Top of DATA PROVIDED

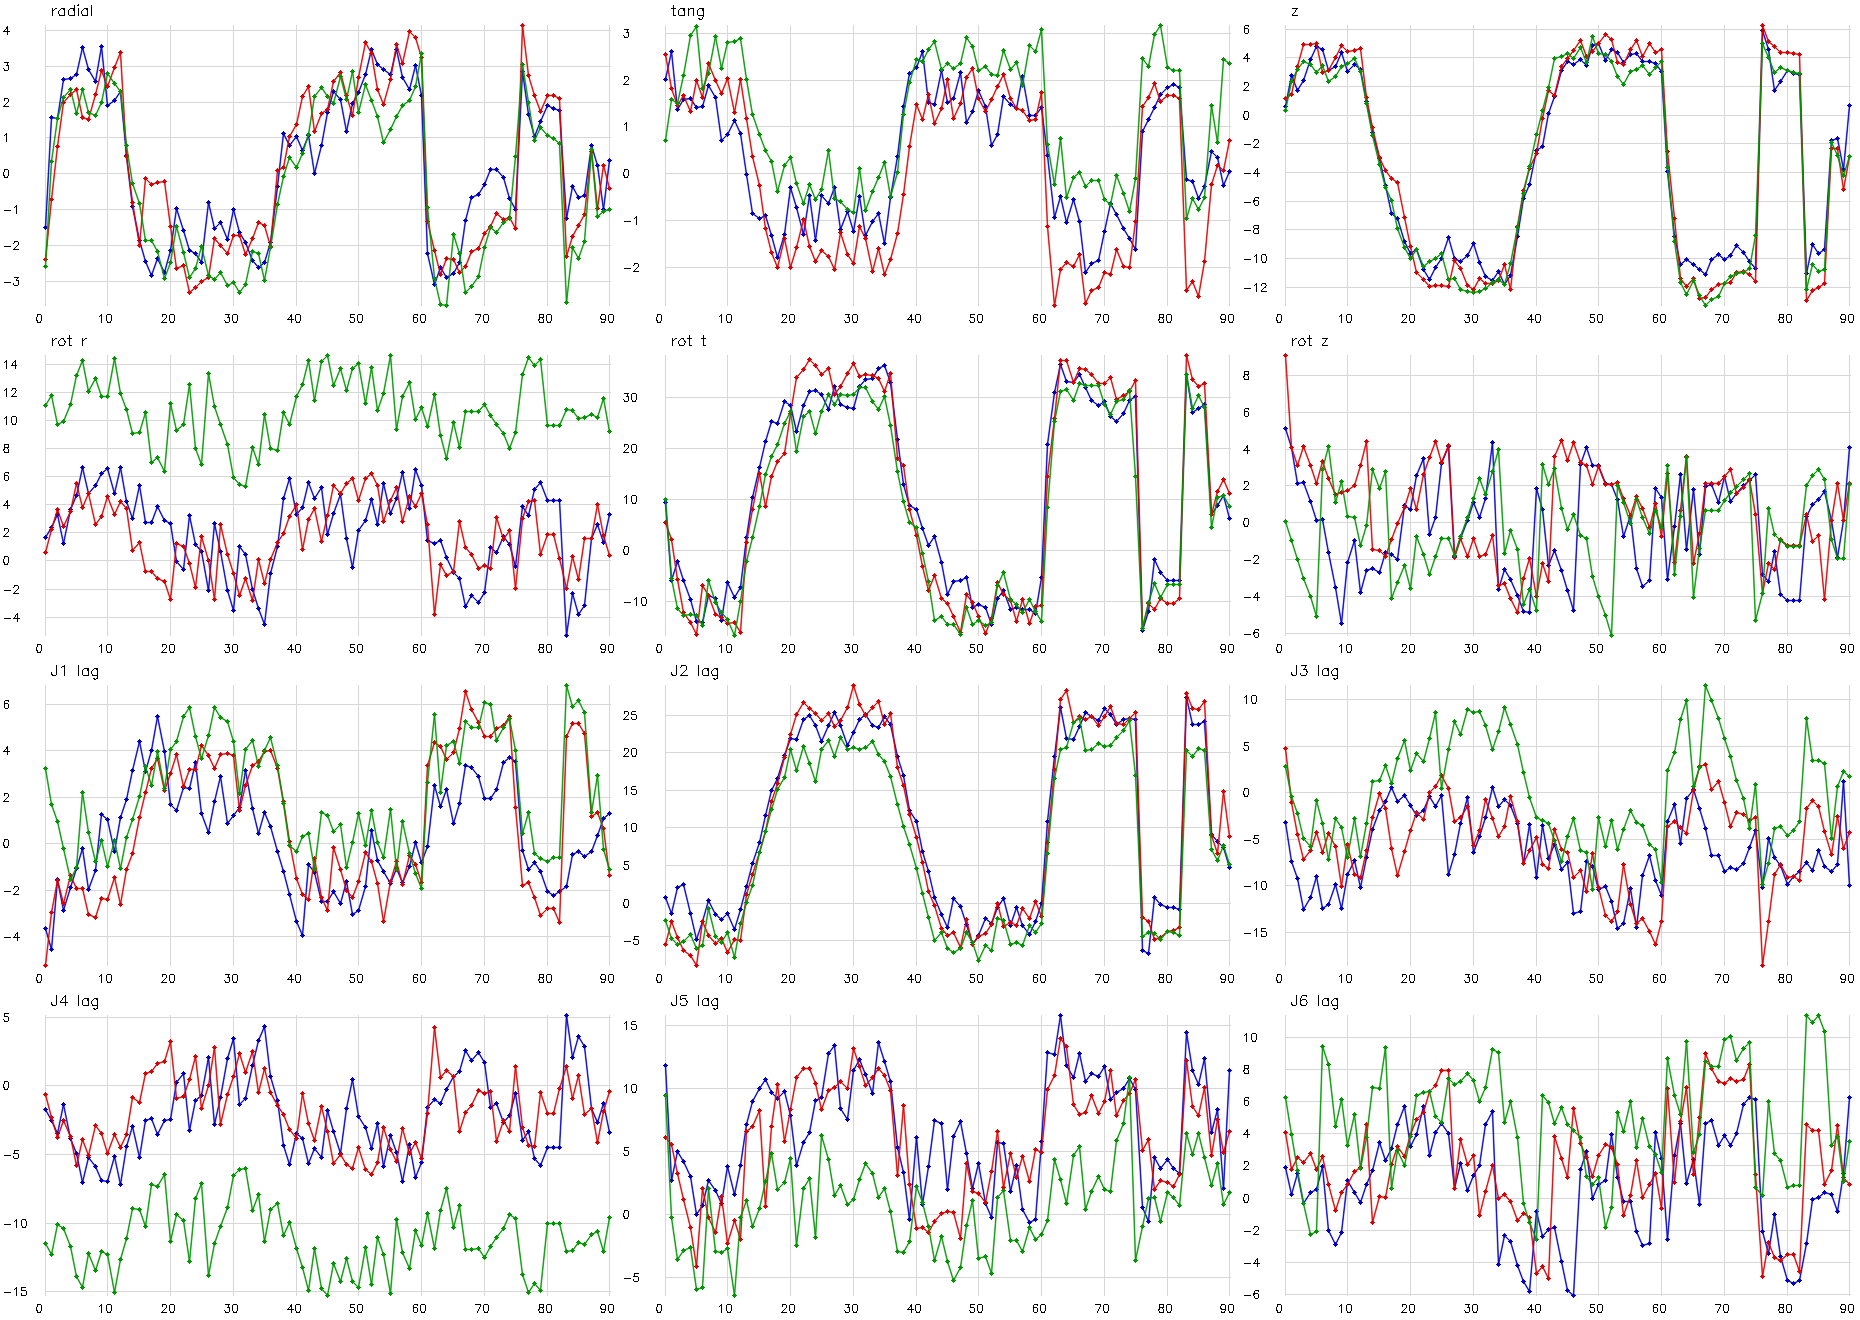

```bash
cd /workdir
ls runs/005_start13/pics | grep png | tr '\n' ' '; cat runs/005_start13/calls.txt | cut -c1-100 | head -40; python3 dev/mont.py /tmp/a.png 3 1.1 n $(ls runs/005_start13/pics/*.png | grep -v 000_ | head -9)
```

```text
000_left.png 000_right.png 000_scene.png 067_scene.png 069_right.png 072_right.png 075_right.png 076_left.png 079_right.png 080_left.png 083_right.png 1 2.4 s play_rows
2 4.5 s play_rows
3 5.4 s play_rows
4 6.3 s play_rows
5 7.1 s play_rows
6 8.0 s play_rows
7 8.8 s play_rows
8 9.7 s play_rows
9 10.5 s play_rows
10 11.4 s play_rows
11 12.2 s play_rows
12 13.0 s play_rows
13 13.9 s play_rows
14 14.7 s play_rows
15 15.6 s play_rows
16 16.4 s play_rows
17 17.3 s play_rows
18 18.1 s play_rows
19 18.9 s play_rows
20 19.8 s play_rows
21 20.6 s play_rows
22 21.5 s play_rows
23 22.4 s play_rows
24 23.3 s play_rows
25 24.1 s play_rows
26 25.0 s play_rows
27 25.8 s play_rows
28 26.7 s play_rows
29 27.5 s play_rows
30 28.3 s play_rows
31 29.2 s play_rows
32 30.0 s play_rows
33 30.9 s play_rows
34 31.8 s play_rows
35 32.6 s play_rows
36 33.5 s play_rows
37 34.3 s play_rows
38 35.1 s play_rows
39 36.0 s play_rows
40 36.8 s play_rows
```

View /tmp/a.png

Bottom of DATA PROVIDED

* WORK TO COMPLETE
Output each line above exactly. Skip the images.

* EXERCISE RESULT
```bash
cd /workdir
ls runs/005_start13/pics | grep png | tr '\n' ' '; cat runs/005_start13/calls.txt | cut -c1-100 | head -40; python3 dev/mont.py /tmp/a.png 3 1.1 n $(ls runs/005_start13/pics/*.png | grep -v 000_ | head -9)
```

```text
000_left.png 000_right.png 000_scene.png 067_scene.png 069_right.png 072_right.png 075_right.png 076_left.png 079_right.png 080_left.png 083_right.png 1 2.4 s play_rows
2 4.5 s play_rows
3 5.4 s play_rows
4 6.3 s play_rows
5 7.1 s play_rows
6 8.0 s play_rows
7 8.8 s play_rows
8 9.7 s play_rows
9 10.5 s play_rows
10 11.4 s play_rows
11 12.2 s play_rows
12 13.0 s play_rows
13 13.9 s play_rows
14 14.7 s play_rows
15 15.6 s play_rows
16 16.4 s play_rows
17 17.3 s play_rows
18 18.1 s play_rows
19 18.9 s play_rows
20 19.8 s play_rows
21 20.6 s play_rows
22 21.5 s play_rows
23 22.4 s play_rows
24 23.3 s play_rows
25 24.1 s play_rows
26 25.0 s play_rows
27 25.8 s play_rows
28 26.7 s play_rows
29 27.5 s play_rows
30 28.3 s play_rows
31 29.2 s play_rows
32 30.0 s play_rows
33 30.9 s play_rows
34 31.8 s play_rows
35 32.6 s play_rows
36 33.5 s play_rows
37 34.3 s play_rows
38 35.1 s play_rows
39 36.0 s play_rows
40 36.8 s play_rows
```

View /tmp/a.png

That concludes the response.